“En la cárcel me llamaban asesina y una comeniños”
María Teresa Rivera es la primera mujer en recibir asilo. En El Salvador se la condenó a 40 años por un aborto espontáneo.
Con cinco años se quedó huérfana de madre; de su padre nunca supo. A esa edad se hizo cargo de su hermano de dos y empezó a trabajar. La difícil infancia de María Teresa Rivera (San Juan Opico, 1982) ya avanzaba que no iba a tener una vida fácil. Su historia está plagada de pesadillas, desde una violación hasta la cárcel tras sufrir un aborto en un país donde las mujeres que interrumpen su embarazo o pierden sus bebés por complicaciones obstétricas son consideradas homicidas. Pero ahora puede soñar. Asilada en Suecia desde 2016, estudia enfermería y planea ser abogada.
“Mi mamá desapareció durante la guerra. Nos fuimos a vivir con mis tías, que nos explotaban. Teníamos que ir a vender verduras al mercado para llevar dinero. Y luego solo nos daban de comer una tortilla con limón para los dos”, comienza su relato. Pese a que tenía que trabajar, Rivera quería seguir en la escuela, por eso iba en el turno de la noche. Un día, camino al colegio, unos vecinos la violaron.
“Mis tías me echaron la culpa a mí: que me había pasado por desobediente. Y jamás dijeron de llamar a la policía”, continúa con entereza.
Un año después de aquel episodio, su madrina se la llevó a la capital, San Salvador, donde vivió en una casa de acogida de la ONG Aldeas Infantiles y continuó su formación hasta que cumplió la mayoría de edad. “Esa fue mi infancia. Así crecí”.
Su etapa adulta tampoco le deparaba muchas alegrías. Tras independizarse, empezó a trabajar y con 22 años comenzó una relación. Se quedó embarazada. “Todo iba bonito al principio, pero después empezó el maltrato psicológico y verbal, los golpes. De todo”.
Aguantó porque no quería que su hijo creciera sin un padre. Hasta que dijo “hasta aquí”.
Dejó a su pareja y se fue a vivir con su bebé de cuatro meses y su suegra, que la animaba a rehacer su vida. La paz le duró seis años.
Trabajaba duro en una maquila y tenían para todo lo necesario. “Pero no sabía que iba a fracasar también en mi nueva relación”, rememora. Lo que pasó después, la llevó a la cárcel con una condena de cuatro décadas.
“Nunca supe que estaba embarazada hasta la madrugada del 24 de noviembre de 2011”. Sintió un retortijón y pensó que algo le había caído mal al estómago.
Me desmayé y desperté en el hospital, esposada. Unos policías y los doctores me decían que era asesina.
Lo siguiente que recuerda es ir al baño sin luz de su humilde casa (“somos gente pobre”, aclara) y ver mucha sangre. “Me desmayé y cuando desperté en el hospital estaba esposada. Y unos policías y los doctores me decían que era una asesina, que había matado a mi hijo”.
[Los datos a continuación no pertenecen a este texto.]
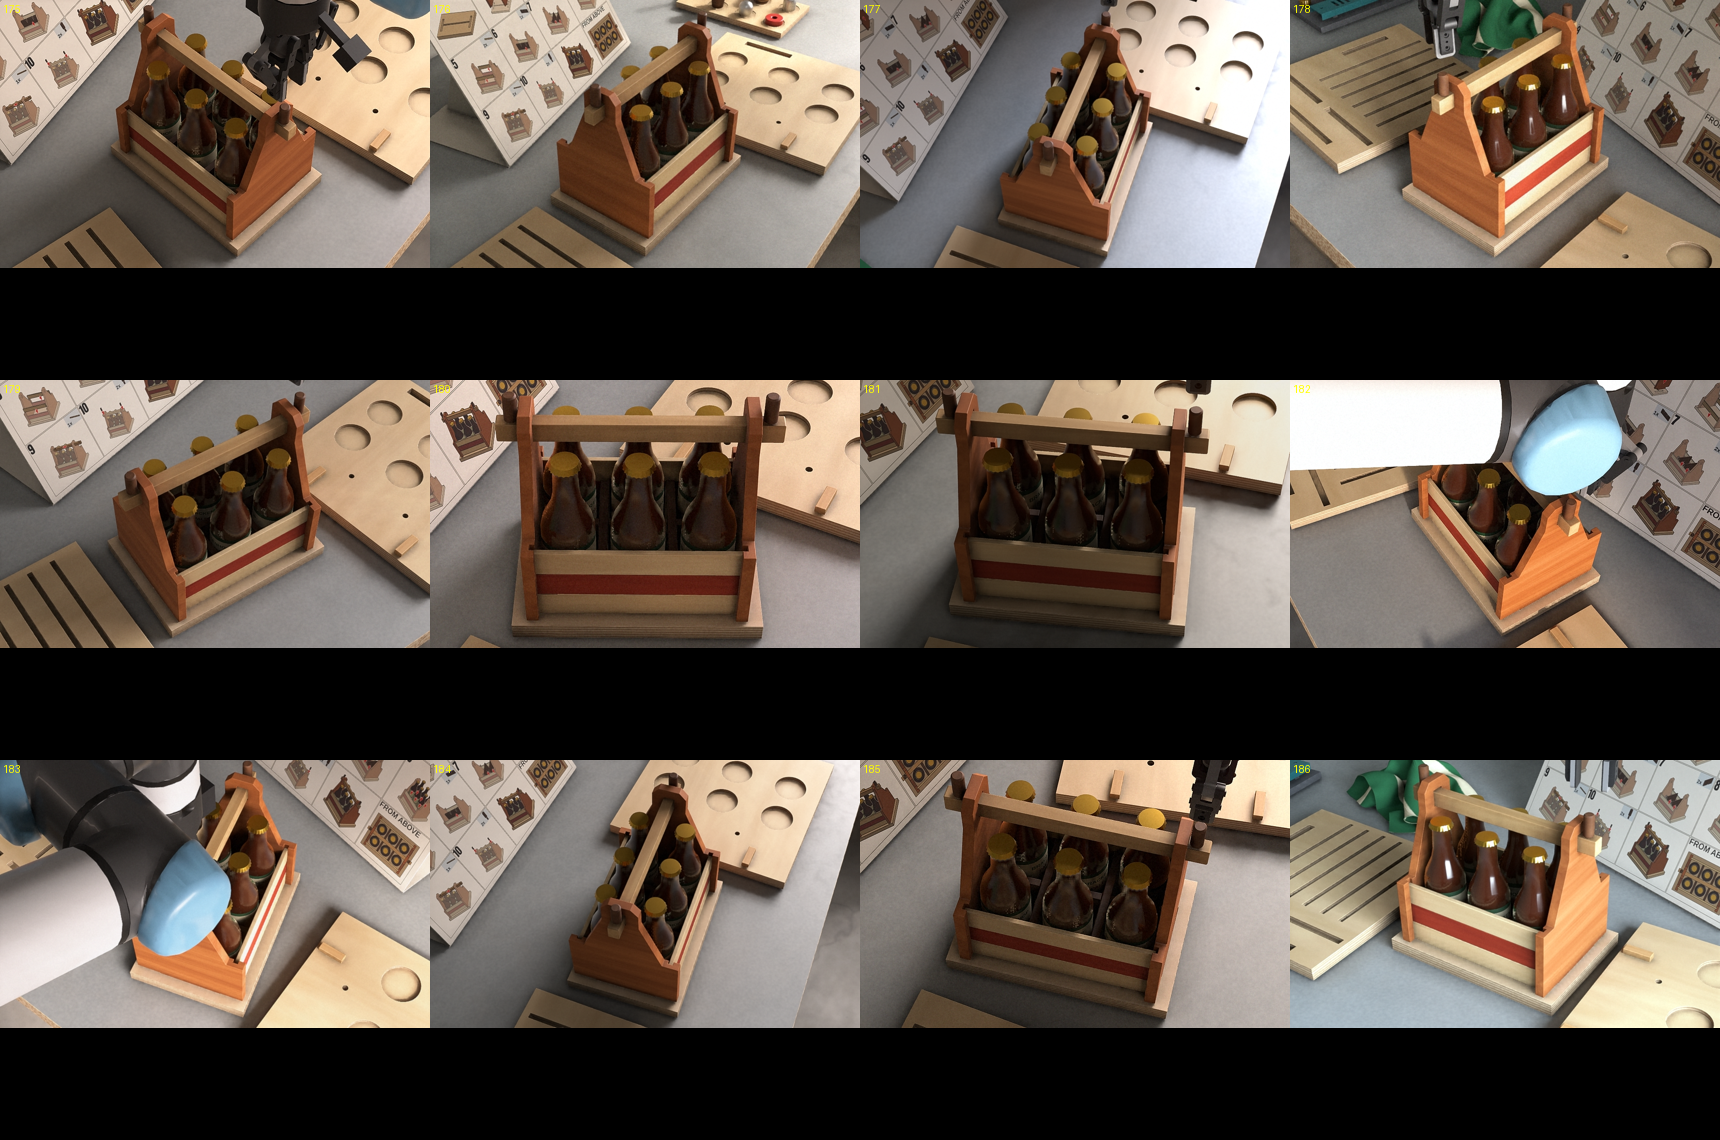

Al día siguiente estaba en La Bartolina, la cárcel de detención preventiva. Allí pasó cinco días hasta que se celebró la primera audiencia ante un juez.
“¿Con qué cortaste el cordón umbilical?”, le preguntó el magistrado. “Yo no he cortado nada”, contestó. Su abogada de oficio, dice, no habló con ella en todo el proceso.
Por eso, ella misma pidió que la examinaran para comprobar que no se había tomado ni introducido nada para provocar el aborto que acababa de sufrir.
El juez hizo caso omiso de la petición de Rivera y la acusó de homicidio agravado.
En El Salvador (6,4 millones de habitantes) el aborto es ilegal desde 1998, cuando se endureció el Código Penal.
Hasta entonces estaba permitido en tres supuestos: violación, peligro para la madre o si la vida del feto no era viable.
La ley, una de las más duras del mundo, no distingue además si la interrupción del embarazo es provocada, involuntaria o el bebé muere durante el parto.
Un cambio en la Constitución del país, además, reconoce la vida “desde el momento de la concepción”, por lo que un aborto es considerado un homicidio agravado, con penas que oscilan entre 30 y 50 años.
Para esta mujer de infancia difícil, que soñaba con estudiar, y madre de un niño de seis, la condena fue de 40 años.